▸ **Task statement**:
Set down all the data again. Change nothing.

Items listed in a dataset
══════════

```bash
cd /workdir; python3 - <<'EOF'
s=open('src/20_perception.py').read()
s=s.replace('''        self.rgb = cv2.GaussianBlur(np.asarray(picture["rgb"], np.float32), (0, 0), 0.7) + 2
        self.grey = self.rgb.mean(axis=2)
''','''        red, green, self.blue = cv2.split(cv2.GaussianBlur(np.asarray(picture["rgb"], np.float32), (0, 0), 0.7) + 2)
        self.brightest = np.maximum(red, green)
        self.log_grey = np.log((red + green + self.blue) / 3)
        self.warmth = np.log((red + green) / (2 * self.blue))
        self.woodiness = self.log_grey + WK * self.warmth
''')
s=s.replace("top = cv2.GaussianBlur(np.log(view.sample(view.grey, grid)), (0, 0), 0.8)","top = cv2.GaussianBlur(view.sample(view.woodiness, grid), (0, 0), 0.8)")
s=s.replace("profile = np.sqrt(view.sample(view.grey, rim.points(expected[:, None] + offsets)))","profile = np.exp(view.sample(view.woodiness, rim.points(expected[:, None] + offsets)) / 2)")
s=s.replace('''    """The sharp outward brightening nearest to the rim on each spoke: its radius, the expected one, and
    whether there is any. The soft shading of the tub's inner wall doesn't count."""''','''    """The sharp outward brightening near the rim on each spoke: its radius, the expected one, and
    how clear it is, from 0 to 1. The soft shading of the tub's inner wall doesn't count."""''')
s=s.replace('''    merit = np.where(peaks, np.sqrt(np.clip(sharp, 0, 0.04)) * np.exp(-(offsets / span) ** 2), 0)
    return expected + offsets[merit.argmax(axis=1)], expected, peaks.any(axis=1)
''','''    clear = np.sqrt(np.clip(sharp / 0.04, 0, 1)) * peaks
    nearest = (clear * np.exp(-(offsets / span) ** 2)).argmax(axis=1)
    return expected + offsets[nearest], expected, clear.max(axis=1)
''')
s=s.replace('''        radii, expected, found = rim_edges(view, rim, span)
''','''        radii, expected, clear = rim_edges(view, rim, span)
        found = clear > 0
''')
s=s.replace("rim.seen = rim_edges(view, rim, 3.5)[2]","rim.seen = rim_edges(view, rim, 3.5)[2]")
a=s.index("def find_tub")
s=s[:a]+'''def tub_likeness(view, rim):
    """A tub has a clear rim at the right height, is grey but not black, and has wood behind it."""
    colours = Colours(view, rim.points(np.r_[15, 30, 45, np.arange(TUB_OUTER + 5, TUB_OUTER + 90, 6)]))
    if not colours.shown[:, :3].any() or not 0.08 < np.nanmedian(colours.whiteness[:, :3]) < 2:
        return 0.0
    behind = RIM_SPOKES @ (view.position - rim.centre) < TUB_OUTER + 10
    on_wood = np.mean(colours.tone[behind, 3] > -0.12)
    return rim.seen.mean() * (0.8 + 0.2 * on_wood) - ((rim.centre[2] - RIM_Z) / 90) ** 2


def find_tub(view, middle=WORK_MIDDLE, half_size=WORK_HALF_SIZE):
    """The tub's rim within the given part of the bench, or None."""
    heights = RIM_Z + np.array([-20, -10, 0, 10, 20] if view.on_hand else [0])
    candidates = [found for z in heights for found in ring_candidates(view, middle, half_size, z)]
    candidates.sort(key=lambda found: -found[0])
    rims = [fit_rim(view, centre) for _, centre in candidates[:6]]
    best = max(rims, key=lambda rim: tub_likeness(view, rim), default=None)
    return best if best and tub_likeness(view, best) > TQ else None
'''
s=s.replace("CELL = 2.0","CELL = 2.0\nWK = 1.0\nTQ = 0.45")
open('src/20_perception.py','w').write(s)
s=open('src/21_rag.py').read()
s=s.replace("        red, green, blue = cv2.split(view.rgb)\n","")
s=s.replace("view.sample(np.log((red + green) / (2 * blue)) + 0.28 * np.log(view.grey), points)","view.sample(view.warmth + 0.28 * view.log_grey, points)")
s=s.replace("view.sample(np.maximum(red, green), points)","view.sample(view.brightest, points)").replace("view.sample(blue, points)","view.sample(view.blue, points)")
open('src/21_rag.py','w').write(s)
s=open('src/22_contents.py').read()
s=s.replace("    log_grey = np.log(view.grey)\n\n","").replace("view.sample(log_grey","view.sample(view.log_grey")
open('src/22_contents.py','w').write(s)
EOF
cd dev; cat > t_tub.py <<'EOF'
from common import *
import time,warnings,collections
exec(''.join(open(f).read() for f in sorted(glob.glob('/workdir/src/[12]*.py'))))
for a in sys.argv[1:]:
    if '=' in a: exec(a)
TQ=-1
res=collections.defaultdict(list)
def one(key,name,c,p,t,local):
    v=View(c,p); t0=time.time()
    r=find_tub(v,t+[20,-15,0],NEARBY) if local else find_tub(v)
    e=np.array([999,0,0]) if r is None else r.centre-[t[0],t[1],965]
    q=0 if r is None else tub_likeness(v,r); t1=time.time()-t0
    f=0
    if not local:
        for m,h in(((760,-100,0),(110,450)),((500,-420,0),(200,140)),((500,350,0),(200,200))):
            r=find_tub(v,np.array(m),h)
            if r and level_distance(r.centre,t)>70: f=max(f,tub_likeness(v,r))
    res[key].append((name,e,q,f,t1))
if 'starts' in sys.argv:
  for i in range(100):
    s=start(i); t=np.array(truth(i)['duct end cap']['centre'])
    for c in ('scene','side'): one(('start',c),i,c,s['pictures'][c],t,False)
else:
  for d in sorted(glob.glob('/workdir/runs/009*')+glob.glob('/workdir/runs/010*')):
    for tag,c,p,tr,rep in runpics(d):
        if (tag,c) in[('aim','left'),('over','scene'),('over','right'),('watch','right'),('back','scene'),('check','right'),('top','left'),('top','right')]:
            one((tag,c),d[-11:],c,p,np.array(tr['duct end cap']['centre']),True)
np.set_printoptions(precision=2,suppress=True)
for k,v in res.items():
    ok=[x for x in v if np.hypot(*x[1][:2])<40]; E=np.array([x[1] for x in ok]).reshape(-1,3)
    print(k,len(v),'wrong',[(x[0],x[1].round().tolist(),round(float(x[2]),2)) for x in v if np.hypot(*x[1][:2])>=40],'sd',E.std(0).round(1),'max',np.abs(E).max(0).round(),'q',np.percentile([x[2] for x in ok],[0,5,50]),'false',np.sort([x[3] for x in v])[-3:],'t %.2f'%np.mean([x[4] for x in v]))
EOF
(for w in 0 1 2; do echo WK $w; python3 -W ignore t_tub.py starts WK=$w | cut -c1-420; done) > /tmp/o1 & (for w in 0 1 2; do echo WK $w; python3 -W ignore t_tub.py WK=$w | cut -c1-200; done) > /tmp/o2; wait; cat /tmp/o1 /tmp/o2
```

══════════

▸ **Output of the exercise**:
```bash
cd /workdir; python3 - <<'EOF'
s=open('src/20_perception.py').read()
s=s.replace('''        self.rgb = cv2.GaussianBlur(np.asarray(picture["rgb"], np.float32), (0, 0), 0.7) + 2
        self.grey = self.rgb.mean(axis=2)
''','''        red, green, self.blue = cv2.split(cv2.GaussianBlur(np.asarray(picture["rgb"], np.float32), (0, 0), 0.7) + 2)
        self.brightest = np.maximum(red, green)
        self.log_grey = np.log((red + green + self.blue) / 3)
        self.warmth = np.log((red + green) / (2 * self.blue))
        self.woodiness = self.log_grey + WK * self.warmth
''')
s=s.replace("top = cv2.GaussianBlur(np.log(view.sample(view.grey, grid)), (0, 0), 0.8)","top = cv2.GaussianBlur(view.sample(view.woodiness, grid), (0, 0), 0.8)")
s=s.replace("profile = np.sqrt(view.sample(view.grey, rim.points(expected[:, None] + offsets)))","profile = np.exp(view.sample(view.woodiness, rim.points(expected[:, None] + offsets)) / 2)")
s=s.replace('''    """The sharp outward brightening nearest to the rim on each spoke: its radius, the expected one, and
    whether there is any. The soft shading of the tub's inner wall doesn't count."""''','''    """The sharp outward brightening near the rim on each spoke: its radius, the expected one, and
    how clear it is, from 0 to 1. The soft shading of the tub's inner wall doesn't count."""''')
s=s.replace('''    merit = np.where(peaks, np.sqrt(np.clip(sharp, 0, 0.04)) * np.exp(-(offsets / span) ** 2), 0)
    return expected + offsets[merit.argmax(axis=1)], expected, peaks.any(axis=1)
''','''    clear = np.sqrt(np.clip(sharp / 0.04, 0, 1)) * peaks
    nearest = (clear * np.exp(-(offsets / span) ** 2)).argmax(axis=1)
    return expected + offsets[nearest], expected, clear.max(axis=1)
''')
s=s.replace('''        radii, expected, found = rim_edges(view, rim, span)
''','''        radii, expected, clear = rim_edges(view, rim, span)
        found = clear > 0
''')
s=s.replace("rim.seen = rim_edges(view, rim, 3.5)[2]","rim.seen = rim_edges(view, rim, 3.5)[2]")
a=s.index("def find_tub")
s=s[:a]+'''def tub_likeness(view, rim):
    """A tub has a clear rim at the right height, is grey but not black, and has wood behind it."""
    colours = Colours(view, rim.points(np.r_[15, 30, 45, np.arange(TUB_OUTER + 5, TUB_OUTER + 90, 6)]))
    if not colours.shown[:, :3].any() or not 0.08 < np.nanmedian(colours.whiteness[:, :3]) < 2:
        return 0.0
    behind = RIM_SPOKES @ (view.position - rim.centre) < TUB_OUTER + 10
    on_wood = np.mean(colours.tone[behind, 3] > -0.12)
    return rim.seen.mean() * (0.8 + 0.2 * on_wood) - ((rim.centre[2] - RIM_Z) / 90) ** 2


def find_tub(view, middle=WORK_MIDDLE, half_size=WORK_HALF_SIZE):
    """The tub's rim within the given part of the bench, or None."""
    heights = RIM_Z + np.array([-20, -10, 0, 10, 20] if view.on_hand else [0])
    candidates = [found for z in heights for found in ring_candidates(view, middle, half_size, z)]
    candidates.sort(key=lambda found: -found[0])
    rims = [fit_rim(view, centre) for _, centre in candidates[:6]]
    best = max(rims, key=lambda rim: tub_likeness(view, rim), default=None)
    return best if best and tub_likeness(view, best) > TQ else None
'''
s=s.replace("CELL = 2.0","CELL = 2.0\nWK = 1.0\nTQ = 0.45")
open('src/20_perception.py','w').write(s)
s=open('src/21_rag.py').read()
s=s.replace("        red, green, blue = cv2.split(view.rgb)\n","")
s=s.replace("view.sample(np.log((red + green) / (2 * blue)) + 0.28 * np.log(view.grey), points)","view.sample(view.warmth + 0.28 * view.log_grey, points)")
s=s.replace("view.sample(np.maximum(red, green), points)","view.sample(view.brightest, points)").replace("view.sample(blue, points)","view.sample(view.blue, points)")
open('src/21_rag.py','w').write(s)
s=open('src/22_contents.py').read()
s=s.replace("    log_grey = np.log(view.grey)\n\n","").replace("view.sample(log_grey","view.sample(view.log_grey")
open('src/22_contents.py','w').write(s)
EOF
cd dev; cat > t_tub.py <<'EOF'
from common import *
import time,warnings,collections
exec(''.join(open(f).read() for f in sorted(glob.glob('/workdir/src/[12]*.py'))))
for a in sys.argv[1:]:
    if '=' in a: exec(a)
TQ=-1
res=collections.defaultdict(list)
def one(key,name,c,p,t,local):
    v=View(c,p); t0=time.time()
    r=find_tub(v,t+[20,-15,0],NEARBY) if local else find_tub(v)
    e=np.array([999,0,0]) if r is None else r.centre-[t[0],t[1],965]
    q=0 if r is None else tub_likeness(v,r); t1=time.time()-t0
    f=0
    if not local:
        for m,h in(((760,-100,0),(110,450)),((500,-420,0),(200,140)),((500,350,0),(200,200))):
            r=find_tub(v,np.array(m),h)
            if r and level_distance(r.centre,t)>70: f=max(f,tub_likeness(v,r))
    res[key].append((name,e,q,f,t1))
if 'starts' in sys.argv:
  for i in range(100):
    s=start(i); t=np.array(truth(i)['duct end cap']['centre'])
    for c in ('scene','side'): one(('start',c),i,c,s['pictures'][c],t,False)
else:
  for d in sorted(glob.glob('/workdir/runs/009*')+glob.glob('/workdir/runs/010*')):
    for tag,c,p,tr,rep in runpics(d):
        if (tag,c) in[('aim','left'),('over','scene'),('over','right'),('watch','right'),('back','scene'),('check','right'),('top','left'),('top','right')]:
            one((tag,c),d[-11:],c,p,np.array(tr['duct end cap']['centre']),True)
np.set_printoptions(precision=2,suppress=True)
for k,v in res.items():
    ok=[x for x in v if np.hypot(*x[1][:2])<40]; E=np.array([x[1] for x in ok]).reshape(-1,3)
    print(k,len(v),'wrong',[(x[0],x[1].round().tolist(),round(float(x[2]),2)) for x in v if np.hypot(*x[1][:2])>=40],'sd',E.std(0).round(1),'max',np.abs(E).max(0).round(),'q',np.percentile([x[2] for x in ok],[0,5,50]),'false',np.sort([x[3] for x in v])[-3:],'t %.2f'%np.mean([x[4] for x in v]))
EOF
(for w in 0 1 2; do echo WK $w; python3 -W ignore t_tub.py starts WK=$w | cut -c1-420; done) > /tmp/o1 & (for w in 0 1 2; do echo WK $w; python3 -W ignore t_tub.py WK=$w | cut -c1-200; done) > /tmp/o2; wait; cat /tmp/o1 /tmp/o2
```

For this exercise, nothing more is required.